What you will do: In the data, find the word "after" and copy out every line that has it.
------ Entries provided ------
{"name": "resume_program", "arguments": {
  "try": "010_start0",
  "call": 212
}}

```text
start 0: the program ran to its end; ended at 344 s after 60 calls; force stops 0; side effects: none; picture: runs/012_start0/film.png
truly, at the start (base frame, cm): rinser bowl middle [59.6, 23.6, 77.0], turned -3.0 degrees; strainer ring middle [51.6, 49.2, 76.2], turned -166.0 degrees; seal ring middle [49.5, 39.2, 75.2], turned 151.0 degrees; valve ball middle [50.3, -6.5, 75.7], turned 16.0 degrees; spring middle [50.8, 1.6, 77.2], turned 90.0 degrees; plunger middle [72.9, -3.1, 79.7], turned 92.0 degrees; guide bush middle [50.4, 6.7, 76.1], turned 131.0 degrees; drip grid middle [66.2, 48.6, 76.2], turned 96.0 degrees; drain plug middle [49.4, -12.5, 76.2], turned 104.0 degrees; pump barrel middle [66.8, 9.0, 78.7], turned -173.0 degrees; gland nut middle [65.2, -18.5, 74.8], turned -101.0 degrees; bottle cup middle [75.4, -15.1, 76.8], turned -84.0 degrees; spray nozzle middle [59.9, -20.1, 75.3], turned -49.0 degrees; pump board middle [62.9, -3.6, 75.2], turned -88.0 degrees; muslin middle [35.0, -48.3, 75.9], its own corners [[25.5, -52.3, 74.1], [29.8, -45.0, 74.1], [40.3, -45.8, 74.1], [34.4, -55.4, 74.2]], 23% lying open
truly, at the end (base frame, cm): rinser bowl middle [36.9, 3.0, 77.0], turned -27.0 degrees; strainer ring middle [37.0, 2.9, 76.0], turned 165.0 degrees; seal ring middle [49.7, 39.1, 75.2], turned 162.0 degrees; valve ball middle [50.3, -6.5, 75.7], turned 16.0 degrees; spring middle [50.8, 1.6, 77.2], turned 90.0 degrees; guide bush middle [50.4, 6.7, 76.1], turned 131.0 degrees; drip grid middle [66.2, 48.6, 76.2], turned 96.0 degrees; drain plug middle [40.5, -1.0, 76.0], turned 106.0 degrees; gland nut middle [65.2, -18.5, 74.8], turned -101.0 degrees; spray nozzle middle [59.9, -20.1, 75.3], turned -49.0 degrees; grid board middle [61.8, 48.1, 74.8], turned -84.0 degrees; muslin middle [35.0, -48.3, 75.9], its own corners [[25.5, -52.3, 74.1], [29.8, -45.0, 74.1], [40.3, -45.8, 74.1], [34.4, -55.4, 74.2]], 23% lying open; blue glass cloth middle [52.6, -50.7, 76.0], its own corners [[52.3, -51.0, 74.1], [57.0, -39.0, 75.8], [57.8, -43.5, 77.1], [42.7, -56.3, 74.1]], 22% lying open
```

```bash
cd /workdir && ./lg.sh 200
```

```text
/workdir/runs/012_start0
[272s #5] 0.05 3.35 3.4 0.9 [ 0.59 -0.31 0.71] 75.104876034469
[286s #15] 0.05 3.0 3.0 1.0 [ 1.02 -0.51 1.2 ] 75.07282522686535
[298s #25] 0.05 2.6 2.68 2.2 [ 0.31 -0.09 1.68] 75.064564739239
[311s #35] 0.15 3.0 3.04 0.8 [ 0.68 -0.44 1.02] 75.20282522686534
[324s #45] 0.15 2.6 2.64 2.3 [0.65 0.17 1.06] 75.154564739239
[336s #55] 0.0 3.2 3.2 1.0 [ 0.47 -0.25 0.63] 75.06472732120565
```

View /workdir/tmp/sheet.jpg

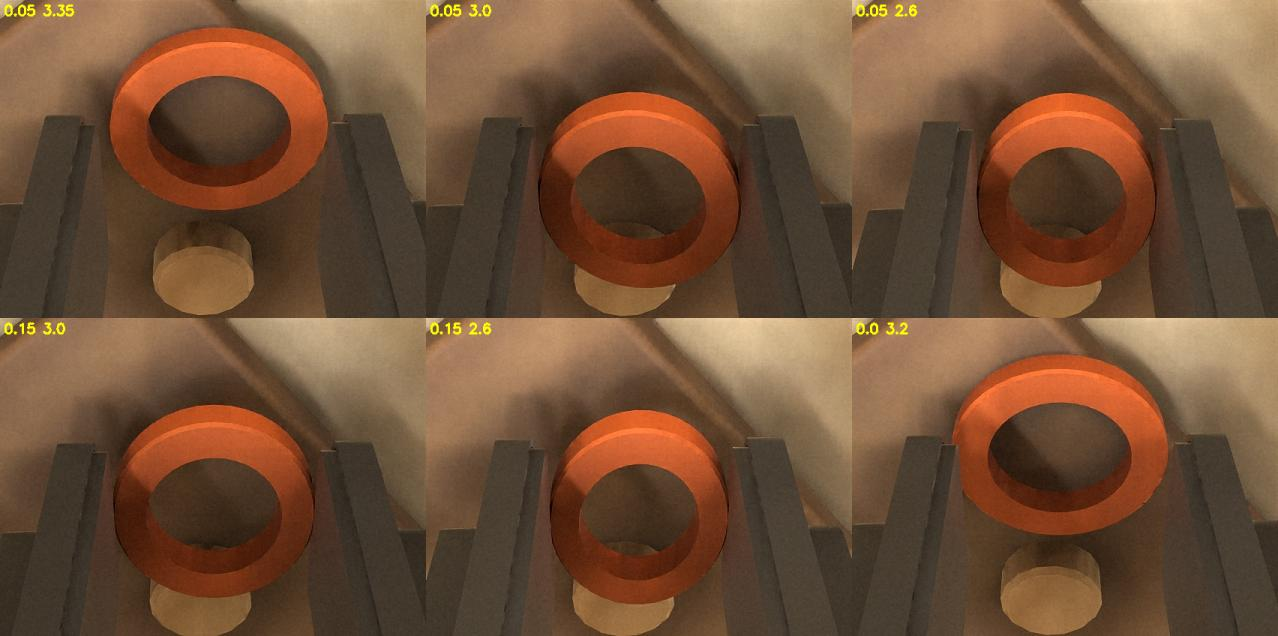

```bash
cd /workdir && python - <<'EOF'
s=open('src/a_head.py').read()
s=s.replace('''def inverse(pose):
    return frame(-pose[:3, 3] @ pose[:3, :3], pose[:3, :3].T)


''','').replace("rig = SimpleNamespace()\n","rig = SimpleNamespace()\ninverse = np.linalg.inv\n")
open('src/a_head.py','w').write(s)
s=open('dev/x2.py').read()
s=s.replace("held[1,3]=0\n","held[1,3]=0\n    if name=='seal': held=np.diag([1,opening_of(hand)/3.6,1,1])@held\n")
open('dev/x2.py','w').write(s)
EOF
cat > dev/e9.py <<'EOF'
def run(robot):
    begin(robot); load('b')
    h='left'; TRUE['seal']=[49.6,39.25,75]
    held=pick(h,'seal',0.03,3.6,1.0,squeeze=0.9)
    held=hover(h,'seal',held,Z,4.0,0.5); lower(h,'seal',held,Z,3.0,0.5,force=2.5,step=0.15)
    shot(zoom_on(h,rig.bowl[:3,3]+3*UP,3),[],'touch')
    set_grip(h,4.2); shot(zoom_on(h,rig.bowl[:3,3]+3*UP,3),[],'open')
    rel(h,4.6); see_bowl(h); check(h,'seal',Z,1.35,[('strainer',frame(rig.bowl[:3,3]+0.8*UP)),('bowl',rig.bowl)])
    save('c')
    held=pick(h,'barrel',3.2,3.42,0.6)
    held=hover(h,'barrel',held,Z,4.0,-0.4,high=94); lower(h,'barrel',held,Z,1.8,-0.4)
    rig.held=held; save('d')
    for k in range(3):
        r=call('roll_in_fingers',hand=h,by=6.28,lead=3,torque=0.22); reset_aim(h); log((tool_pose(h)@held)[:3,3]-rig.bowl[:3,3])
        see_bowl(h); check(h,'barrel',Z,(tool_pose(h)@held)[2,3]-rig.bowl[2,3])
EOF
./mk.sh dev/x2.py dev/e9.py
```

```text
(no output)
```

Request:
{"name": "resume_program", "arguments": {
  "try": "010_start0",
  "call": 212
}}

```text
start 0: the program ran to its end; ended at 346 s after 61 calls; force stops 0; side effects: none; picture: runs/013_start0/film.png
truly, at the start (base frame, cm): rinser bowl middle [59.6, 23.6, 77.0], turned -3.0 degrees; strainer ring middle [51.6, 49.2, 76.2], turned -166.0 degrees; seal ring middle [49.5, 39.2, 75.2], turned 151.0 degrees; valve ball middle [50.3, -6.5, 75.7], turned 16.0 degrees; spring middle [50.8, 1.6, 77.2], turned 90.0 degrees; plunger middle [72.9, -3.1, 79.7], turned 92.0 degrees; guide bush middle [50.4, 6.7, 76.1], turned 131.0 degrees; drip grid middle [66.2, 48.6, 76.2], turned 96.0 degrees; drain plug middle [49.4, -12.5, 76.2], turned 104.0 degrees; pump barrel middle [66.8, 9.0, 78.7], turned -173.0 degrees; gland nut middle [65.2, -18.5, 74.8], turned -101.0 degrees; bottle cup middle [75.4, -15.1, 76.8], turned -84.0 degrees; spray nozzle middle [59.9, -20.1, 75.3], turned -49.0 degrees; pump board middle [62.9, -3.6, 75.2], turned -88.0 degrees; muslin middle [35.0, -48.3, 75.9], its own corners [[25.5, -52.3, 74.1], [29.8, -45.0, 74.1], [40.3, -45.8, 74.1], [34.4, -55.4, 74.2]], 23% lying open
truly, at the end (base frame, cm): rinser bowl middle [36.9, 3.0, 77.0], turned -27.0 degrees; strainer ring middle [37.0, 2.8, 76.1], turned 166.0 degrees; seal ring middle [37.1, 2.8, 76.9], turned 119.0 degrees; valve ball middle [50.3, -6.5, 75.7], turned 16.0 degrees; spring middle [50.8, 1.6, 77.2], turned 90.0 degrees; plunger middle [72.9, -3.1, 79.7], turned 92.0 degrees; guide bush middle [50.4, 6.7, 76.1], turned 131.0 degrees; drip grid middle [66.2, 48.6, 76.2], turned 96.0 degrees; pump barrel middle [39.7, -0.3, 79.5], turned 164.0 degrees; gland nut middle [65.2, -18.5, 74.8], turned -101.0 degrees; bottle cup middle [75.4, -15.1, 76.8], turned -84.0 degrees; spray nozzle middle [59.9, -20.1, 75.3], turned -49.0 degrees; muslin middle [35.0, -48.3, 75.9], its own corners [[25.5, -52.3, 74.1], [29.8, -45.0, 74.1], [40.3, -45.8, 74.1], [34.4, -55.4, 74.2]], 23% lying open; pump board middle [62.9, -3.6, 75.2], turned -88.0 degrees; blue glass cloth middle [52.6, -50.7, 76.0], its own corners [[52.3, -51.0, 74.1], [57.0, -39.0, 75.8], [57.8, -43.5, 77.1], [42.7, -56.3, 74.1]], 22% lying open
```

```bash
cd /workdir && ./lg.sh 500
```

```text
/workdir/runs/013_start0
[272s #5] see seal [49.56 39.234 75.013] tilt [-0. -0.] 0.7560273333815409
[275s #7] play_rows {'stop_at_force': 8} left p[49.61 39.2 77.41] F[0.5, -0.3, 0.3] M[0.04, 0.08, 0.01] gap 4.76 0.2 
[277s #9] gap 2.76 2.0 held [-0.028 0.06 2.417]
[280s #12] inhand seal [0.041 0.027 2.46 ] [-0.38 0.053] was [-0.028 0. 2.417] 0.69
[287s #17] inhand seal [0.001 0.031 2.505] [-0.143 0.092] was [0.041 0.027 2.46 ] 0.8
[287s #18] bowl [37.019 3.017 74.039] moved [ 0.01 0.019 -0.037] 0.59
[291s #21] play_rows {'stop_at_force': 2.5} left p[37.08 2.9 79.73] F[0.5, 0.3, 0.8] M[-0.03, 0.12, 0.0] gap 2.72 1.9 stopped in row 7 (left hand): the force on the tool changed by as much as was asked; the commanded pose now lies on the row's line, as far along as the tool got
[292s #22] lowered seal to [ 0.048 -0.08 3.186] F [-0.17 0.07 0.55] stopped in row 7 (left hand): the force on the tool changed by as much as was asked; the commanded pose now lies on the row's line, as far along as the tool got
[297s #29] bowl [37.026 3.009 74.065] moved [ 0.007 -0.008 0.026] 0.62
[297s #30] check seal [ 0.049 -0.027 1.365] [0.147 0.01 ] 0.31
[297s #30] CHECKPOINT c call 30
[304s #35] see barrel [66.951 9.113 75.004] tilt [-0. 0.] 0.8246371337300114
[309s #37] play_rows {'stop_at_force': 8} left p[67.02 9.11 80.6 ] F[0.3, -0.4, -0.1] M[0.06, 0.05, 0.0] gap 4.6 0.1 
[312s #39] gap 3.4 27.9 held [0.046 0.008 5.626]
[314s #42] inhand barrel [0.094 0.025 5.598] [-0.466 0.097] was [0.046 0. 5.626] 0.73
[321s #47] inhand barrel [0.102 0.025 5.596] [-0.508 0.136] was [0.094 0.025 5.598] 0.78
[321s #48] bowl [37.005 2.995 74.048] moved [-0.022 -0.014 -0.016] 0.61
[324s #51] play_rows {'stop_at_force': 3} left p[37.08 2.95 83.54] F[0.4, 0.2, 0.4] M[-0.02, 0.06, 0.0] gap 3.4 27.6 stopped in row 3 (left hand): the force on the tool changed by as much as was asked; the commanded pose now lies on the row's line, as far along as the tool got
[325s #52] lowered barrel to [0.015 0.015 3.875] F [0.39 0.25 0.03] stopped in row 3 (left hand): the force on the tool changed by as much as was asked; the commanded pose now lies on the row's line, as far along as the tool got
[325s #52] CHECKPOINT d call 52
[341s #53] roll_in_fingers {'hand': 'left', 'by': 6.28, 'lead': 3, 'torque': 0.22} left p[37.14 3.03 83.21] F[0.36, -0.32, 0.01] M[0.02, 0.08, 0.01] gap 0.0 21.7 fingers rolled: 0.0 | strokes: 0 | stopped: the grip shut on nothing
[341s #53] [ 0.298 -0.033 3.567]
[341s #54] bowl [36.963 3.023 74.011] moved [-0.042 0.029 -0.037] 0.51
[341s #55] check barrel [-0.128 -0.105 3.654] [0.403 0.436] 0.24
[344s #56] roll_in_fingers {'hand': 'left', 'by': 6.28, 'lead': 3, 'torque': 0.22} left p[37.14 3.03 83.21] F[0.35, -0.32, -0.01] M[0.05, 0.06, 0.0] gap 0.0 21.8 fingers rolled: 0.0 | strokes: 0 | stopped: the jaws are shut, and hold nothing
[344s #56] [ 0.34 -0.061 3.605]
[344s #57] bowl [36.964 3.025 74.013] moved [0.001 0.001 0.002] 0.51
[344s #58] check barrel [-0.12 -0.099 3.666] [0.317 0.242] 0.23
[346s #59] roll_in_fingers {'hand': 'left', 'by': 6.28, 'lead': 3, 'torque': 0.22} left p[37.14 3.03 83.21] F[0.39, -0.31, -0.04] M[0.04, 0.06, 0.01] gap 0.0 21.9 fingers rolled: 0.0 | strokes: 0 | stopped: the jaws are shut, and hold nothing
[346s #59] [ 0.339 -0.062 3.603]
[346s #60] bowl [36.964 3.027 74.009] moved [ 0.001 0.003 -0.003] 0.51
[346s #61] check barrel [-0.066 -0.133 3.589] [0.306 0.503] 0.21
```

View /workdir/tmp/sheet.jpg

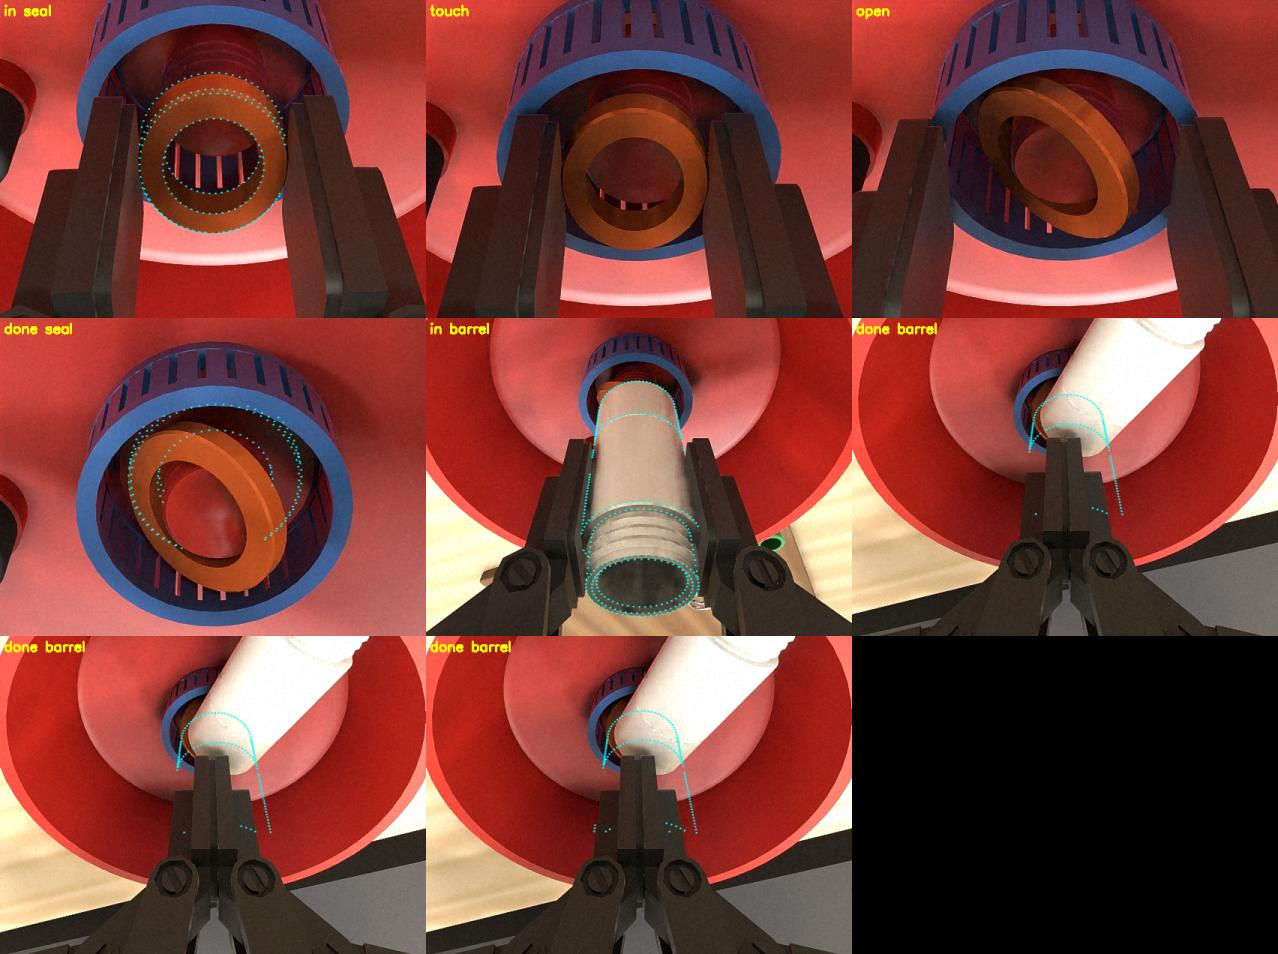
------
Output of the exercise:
start 0: the program ran to its end; ended at 344 s after 60 calls; force stops 0; side effects: none; picture: runs/012_start0/film.png
start 0: the program ran to its end; ended at 346 s after 61 calls; force stops 0; side effects: none; picture: runs/013_start0/film.png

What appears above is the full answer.